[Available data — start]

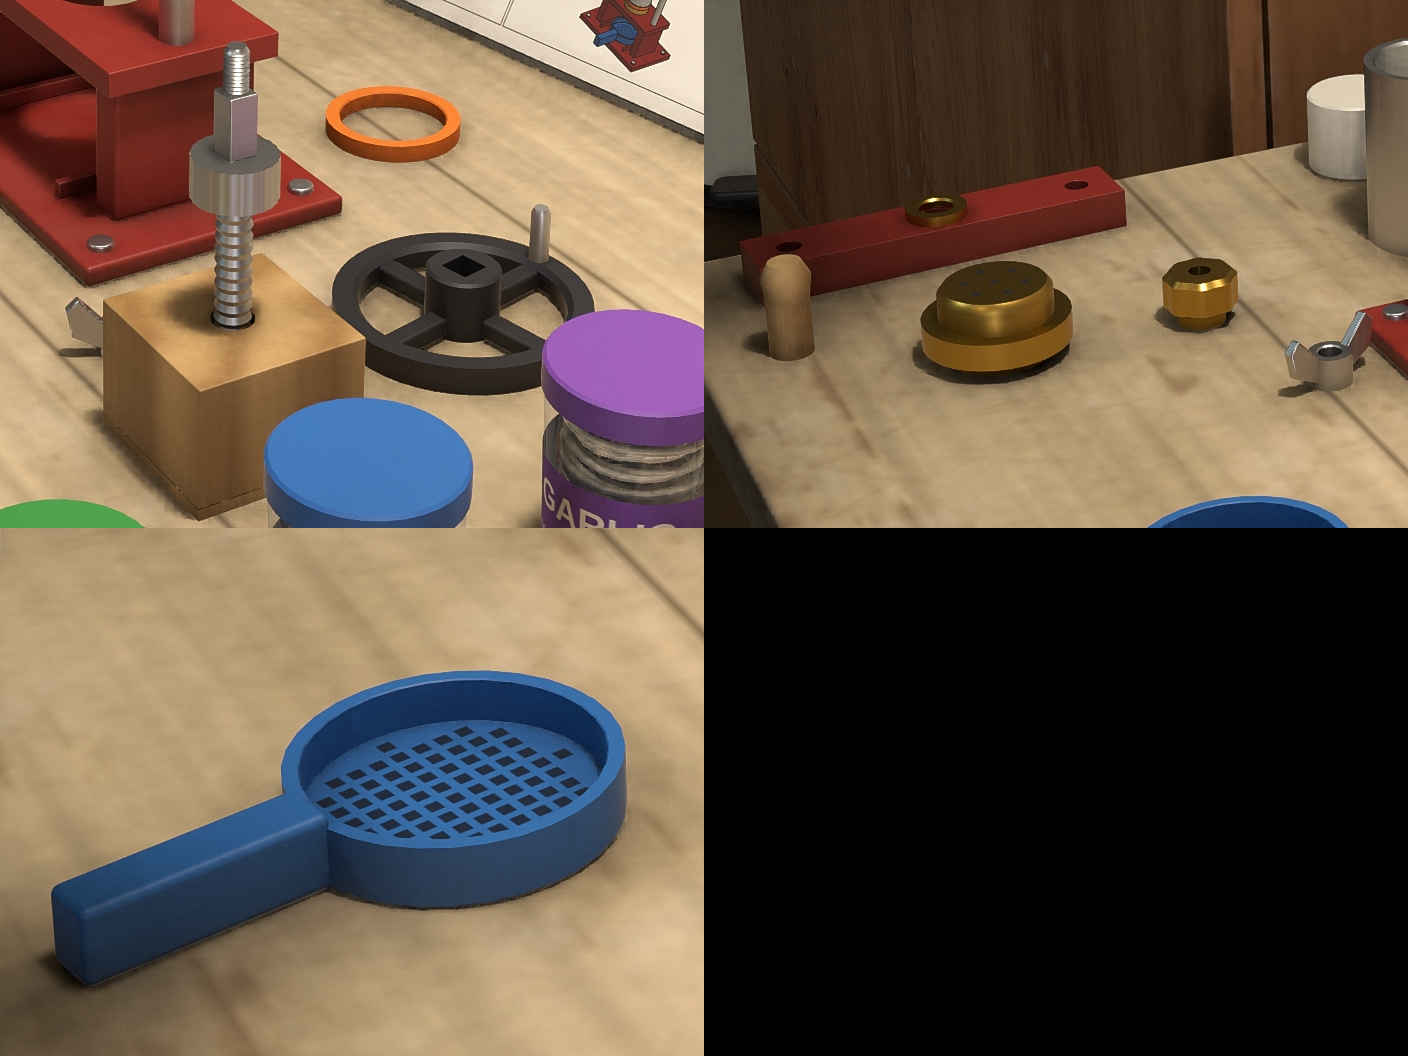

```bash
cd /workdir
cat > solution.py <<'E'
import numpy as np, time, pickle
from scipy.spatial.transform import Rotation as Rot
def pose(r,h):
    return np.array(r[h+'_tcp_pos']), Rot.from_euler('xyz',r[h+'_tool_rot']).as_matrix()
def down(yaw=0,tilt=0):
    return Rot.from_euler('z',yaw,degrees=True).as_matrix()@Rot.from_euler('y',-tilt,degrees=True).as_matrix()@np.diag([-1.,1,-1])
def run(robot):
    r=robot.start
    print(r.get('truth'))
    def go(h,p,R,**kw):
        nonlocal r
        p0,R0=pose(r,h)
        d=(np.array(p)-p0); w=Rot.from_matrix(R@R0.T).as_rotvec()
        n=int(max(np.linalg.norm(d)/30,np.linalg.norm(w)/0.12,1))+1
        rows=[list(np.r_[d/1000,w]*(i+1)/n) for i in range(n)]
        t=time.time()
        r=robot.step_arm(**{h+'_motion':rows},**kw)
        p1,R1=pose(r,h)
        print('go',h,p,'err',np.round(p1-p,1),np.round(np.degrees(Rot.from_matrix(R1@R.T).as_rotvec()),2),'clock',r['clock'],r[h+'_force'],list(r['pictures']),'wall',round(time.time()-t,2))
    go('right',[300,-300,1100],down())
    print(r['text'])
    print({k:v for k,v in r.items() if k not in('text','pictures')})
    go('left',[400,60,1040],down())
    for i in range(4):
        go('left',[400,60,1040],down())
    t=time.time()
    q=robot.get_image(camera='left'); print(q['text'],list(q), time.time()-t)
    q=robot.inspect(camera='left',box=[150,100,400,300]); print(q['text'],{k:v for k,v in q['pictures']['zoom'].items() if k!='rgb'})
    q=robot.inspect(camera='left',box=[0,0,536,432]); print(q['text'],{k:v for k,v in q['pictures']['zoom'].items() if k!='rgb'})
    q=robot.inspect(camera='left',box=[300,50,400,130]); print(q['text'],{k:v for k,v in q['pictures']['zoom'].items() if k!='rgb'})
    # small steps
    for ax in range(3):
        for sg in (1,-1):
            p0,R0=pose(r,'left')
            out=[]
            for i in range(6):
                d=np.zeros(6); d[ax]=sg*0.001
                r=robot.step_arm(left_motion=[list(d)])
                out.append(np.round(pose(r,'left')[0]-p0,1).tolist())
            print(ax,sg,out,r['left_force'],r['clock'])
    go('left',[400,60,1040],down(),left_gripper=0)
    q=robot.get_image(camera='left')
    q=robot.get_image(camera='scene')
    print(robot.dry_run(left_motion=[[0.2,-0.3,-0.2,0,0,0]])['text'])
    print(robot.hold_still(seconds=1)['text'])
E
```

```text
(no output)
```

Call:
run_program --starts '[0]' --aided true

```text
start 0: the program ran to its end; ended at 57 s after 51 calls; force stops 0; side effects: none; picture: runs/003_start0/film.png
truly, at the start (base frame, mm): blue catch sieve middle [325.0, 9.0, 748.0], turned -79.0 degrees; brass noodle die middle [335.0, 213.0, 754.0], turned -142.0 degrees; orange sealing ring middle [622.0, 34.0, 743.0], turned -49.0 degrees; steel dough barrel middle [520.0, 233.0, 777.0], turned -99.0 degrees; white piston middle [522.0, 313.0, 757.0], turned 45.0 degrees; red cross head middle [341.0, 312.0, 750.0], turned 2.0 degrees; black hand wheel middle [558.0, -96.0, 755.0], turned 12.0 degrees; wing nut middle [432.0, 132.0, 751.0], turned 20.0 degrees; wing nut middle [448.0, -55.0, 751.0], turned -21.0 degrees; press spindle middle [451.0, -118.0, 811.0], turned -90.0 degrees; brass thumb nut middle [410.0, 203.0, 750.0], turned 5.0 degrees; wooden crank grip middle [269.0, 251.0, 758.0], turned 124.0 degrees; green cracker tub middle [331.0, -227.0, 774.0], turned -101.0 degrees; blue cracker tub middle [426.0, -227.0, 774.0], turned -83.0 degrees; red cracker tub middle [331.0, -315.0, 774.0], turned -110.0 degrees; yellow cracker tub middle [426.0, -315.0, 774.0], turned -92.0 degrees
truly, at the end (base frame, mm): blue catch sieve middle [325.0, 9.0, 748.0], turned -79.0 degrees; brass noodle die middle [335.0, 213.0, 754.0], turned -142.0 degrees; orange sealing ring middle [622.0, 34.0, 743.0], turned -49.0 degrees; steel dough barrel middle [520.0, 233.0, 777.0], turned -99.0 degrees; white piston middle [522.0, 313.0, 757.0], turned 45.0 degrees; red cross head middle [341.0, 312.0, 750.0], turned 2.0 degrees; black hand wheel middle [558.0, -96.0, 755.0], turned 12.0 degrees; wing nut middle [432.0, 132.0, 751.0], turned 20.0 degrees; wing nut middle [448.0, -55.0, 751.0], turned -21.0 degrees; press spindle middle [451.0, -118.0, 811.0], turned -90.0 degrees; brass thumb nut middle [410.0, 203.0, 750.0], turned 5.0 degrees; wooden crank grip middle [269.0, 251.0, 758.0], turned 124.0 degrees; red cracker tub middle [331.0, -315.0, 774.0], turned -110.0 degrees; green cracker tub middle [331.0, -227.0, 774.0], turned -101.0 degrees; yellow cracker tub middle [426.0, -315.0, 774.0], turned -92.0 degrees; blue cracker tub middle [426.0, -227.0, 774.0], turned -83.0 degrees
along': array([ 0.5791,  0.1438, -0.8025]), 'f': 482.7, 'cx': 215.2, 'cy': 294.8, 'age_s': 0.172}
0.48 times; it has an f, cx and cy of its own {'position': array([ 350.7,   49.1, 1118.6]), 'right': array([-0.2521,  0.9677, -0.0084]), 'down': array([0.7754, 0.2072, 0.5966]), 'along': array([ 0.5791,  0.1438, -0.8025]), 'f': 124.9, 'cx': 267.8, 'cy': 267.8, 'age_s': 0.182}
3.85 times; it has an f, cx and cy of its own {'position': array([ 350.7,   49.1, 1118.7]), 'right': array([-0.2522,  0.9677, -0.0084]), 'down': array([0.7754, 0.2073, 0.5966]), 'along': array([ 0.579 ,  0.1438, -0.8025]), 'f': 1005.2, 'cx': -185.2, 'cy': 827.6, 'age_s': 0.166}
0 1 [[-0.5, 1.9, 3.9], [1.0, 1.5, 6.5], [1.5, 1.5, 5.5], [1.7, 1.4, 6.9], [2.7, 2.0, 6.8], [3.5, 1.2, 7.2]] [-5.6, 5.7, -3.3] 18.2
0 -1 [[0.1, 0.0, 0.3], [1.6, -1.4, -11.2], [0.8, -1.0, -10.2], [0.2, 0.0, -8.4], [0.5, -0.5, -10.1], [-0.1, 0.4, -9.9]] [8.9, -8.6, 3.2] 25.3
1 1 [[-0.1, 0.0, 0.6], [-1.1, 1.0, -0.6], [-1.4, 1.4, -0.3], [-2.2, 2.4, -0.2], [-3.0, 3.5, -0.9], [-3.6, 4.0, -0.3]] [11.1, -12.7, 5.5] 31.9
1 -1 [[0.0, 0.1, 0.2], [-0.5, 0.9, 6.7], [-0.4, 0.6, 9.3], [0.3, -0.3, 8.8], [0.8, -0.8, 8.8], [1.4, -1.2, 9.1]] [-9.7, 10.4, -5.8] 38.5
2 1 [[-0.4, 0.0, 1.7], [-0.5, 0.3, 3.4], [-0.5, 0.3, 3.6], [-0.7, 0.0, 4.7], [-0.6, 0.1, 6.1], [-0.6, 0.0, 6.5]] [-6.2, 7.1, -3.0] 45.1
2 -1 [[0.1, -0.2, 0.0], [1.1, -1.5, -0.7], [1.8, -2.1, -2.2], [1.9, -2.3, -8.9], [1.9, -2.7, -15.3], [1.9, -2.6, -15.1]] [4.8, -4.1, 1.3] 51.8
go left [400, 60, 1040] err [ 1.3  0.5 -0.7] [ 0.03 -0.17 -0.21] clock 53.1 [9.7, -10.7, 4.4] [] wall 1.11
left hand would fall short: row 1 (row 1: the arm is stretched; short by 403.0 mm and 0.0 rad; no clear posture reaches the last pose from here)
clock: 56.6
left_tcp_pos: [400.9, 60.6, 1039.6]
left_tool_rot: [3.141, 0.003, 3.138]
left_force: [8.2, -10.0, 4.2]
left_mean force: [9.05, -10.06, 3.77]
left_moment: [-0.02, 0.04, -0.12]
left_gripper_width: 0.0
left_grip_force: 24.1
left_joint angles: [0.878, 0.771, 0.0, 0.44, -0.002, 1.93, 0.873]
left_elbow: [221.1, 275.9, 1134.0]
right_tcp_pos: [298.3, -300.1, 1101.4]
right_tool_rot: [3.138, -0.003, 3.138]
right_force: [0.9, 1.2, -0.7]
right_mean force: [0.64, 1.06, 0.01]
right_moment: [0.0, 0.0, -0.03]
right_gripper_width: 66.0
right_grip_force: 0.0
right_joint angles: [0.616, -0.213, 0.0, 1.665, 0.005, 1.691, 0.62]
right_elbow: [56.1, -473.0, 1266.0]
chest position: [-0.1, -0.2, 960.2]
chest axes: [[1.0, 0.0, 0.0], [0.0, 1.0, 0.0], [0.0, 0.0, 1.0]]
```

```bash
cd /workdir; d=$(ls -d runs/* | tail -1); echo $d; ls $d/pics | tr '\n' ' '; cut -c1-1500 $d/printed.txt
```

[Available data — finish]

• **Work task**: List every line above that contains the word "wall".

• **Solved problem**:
        print('go',h,p,'err',np.round(p1-p,1),np.round(np.degrees(Rot.from_matrix(R1@R.T).as_rotvec()),2),'clock',r['clock'],r[h+'_force'],list(r['pictures']),'wall',round(time.time()-t,2))
go left [400, 60, 1040] err [ 1.3  0.5 -0.7] [ 0.03 -0.17 -0.21] clock 53.1 [9.7, -10.7, 4.4] [] wall 1.11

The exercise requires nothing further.